Update on the Role of Chest Imaging in Cystic Fibrosis

Abstract

Cystic fibrosis is a genetic disease with multisystem involvement and associated morbidity and mortality that are most directly related to progressive lung disease. The hallmark findings of cystic fibrosis in the lungs are chronic inflammation and infection, leading to progressive loss of pulmonary function and often requiring lung transplant. Predominant lung findings include mucous plugging, bronchiectasis, and air trapping, often with associated atelectasis, consolidation, and emphysema; these findings form the basis of several clinical scoring systems that are used for imaging assessment. Recently, there have been major breakthroughs in the pharmacologic management of cystic fibrosis, including highly effective modulator therapies that directly target the underlying cystic fibrosis transmembrane conductance regulator molecular defect, often leading to remarkable improvements in lung function and quality of life with corresponding significant improvements in imaging markers. The authors review current guidelines regarding cystic fibrosis with respect to disease monitoring, identifying complications, and managing advanced lung disease.

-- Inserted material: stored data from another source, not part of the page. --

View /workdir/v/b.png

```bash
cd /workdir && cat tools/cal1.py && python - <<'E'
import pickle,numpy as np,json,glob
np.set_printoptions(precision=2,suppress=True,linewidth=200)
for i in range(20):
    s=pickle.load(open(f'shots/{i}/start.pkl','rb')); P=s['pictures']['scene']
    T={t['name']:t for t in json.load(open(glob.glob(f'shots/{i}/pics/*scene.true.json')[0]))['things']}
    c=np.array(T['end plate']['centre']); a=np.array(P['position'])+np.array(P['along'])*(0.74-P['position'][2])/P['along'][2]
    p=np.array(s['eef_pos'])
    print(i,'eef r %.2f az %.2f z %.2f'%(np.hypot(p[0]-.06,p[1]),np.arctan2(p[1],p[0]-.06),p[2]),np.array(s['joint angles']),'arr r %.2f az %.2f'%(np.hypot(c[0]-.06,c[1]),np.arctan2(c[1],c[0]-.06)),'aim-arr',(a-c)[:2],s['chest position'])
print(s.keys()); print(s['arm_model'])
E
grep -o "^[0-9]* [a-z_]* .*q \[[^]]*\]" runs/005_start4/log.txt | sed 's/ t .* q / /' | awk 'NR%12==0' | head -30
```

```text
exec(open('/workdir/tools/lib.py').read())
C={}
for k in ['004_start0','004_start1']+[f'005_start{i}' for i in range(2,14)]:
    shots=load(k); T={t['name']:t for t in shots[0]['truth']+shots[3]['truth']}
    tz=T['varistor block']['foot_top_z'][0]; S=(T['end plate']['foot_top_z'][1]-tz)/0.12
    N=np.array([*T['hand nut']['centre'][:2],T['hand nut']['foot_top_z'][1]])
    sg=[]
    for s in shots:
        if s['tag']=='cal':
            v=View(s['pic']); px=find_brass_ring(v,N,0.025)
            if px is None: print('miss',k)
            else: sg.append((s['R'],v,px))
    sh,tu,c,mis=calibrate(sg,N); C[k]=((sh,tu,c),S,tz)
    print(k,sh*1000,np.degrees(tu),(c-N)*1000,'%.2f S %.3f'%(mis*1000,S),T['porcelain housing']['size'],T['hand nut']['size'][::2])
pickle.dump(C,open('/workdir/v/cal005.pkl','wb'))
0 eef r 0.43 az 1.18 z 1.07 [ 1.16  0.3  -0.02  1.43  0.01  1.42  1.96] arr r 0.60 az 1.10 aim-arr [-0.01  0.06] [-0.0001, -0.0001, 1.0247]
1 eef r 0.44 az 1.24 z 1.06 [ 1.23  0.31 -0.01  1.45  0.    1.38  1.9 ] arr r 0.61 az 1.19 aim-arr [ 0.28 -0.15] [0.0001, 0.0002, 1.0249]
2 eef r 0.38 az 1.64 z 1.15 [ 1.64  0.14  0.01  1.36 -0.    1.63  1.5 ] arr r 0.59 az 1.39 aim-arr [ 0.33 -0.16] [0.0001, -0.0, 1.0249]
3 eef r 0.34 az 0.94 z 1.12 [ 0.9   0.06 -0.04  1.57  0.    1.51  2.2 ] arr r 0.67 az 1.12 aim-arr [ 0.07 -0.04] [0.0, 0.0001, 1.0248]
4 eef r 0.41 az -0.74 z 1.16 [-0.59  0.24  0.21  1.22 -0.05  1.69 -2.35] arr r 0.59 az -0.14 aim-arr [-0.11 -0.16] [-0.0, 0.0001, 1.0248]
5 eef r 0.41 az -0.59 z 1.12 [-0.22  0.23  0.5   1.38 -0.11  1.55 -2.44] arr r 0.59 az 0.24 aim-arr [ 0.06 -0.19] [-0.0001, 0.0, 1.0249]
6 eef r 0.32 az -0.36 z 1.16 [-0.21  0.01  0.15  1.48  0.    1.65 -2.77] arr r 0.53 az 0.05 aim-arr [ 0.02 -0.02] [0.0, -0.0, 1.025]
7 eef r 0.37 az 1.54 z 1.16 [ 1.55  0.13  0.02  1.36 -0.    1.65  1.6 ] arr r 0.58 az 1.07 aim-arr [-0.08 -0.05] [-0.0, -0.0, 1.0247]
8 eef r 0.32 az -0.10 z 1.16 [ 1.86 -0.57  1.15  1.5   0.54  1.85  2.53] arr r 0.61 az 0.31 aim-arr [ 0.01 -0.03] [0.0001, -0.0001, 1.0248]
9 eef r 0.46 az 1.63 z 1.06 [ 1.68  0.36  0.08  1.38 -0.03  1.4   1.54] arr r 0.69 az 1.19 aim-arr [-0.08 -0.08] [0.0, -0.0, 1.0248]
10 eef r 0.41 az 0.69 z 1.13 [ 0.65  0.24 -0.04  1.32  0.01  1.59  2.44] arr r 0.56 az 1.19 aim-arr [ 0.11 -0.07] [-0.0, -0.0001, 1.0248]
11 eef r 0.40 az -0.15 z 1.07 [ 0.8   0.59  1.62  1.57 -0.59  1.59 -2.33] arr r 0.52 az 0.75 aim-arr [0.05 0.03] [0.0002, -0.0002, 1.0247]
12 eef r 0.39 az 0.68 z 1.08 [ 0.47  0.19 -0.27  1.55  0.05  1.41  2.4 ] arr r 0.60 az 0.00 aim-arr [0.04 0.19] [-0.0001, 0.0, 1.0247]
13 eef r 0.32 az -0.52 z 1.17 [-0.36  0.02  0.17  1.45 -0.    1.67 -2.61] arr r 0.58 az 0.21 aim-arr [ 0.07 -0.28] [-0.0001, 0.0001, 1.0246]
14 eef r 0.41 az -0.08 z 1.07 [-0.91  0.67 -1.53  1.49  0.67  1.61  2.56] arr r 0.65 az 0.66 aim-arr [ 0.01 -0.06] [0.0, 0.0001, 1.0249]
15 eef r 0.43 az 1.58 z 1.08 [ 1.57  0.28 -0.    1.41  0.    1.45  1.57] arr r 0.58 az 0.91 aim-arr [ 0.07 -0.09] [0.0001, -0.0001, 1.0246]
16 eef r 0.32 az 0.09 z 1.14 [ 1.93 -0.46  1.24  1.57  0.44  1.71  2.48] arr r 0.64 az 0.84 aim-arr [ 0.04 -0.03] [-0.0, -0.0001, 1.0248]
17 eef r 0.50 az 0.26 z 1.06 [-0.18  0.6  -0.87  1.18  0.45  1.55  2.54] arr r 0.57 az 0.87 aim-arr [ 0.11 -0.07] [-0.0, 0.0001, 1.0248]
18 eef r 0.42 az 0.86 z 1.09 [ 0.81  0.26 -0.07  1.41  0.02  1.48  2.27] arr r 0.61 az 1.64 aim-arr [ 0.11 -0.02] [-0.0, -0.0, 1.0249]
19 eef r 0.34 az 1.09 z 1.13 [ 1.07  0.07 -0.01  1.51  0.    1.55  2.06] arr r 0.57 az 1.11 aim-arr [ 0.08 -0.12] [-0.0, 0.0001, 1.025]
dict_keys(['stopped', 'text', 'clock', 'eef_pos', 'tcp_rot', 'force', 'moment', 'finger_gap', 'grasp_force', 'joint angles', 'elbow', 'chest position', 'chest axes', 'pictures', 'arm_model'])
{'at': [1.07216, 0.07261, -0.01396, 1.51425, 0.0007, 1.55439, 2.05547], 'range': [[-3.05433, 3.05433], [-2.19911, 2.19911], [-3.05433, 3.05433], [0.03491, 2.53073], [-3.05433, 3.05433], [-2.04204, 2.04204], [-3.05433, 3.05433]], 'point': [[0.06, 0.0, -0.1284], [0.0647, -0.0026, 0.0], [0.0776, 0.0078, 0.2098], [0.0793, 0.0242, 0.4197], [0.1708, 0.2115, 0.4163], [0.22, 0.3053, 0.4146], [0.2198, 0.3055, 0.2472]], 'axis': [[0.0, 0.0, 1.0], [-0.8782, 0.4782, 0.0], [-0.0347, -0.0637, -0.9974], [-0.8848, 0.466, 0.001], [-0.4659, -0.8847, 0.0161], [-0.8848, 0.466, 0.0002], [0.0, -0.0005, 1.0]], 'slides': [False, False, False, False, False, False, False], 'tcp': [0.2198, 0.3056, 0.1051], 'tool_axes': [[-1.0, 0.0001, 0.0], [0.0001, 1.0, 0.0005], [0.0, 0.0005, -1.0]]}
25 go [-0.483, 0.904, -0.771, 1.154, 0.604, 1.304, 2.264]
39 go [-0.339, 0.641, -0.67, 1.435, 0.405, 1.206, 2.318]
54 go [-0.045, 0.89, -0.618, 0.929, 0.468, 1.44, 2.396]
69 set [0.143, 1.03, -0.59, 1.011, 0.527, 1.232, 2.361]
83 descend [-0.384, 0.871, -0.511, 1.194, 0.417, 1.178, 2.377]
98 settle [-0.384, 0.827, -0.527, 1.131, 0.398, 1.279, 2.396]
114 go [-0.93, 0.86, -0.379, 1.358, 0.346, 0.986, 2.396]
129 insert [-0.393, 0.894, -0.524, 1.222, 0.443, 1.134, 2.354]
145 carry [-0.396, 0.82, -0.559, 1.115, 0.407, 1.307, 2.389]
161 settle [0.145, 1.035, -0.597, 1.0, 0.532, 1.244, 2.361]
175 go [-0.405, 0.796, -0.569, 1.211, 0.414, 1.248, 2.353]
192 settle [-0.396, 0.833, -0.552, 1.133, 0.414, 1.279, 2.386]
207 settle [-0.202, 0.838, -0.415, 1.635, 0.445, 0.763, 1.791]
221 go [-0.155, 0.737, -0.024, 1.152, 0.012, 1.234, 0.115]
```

In addition, they discuss the evolving role of imaging, including current trends, emerging technologies, and proposed updates to imaging guidelines endorsed by international expert committees on cystic fibrosis, which favor increased use of cross-sectional imaging to enable earlier detection of structural changes in early disease and more sensitive detection of acute changes in advanced disease. It is important for radiologists to be familiar with these trends and updates so that they can most effectively assist clinicians in guiding the management of patients with cystic fibrosis in all stages of disease. ^©RSNA, 2024.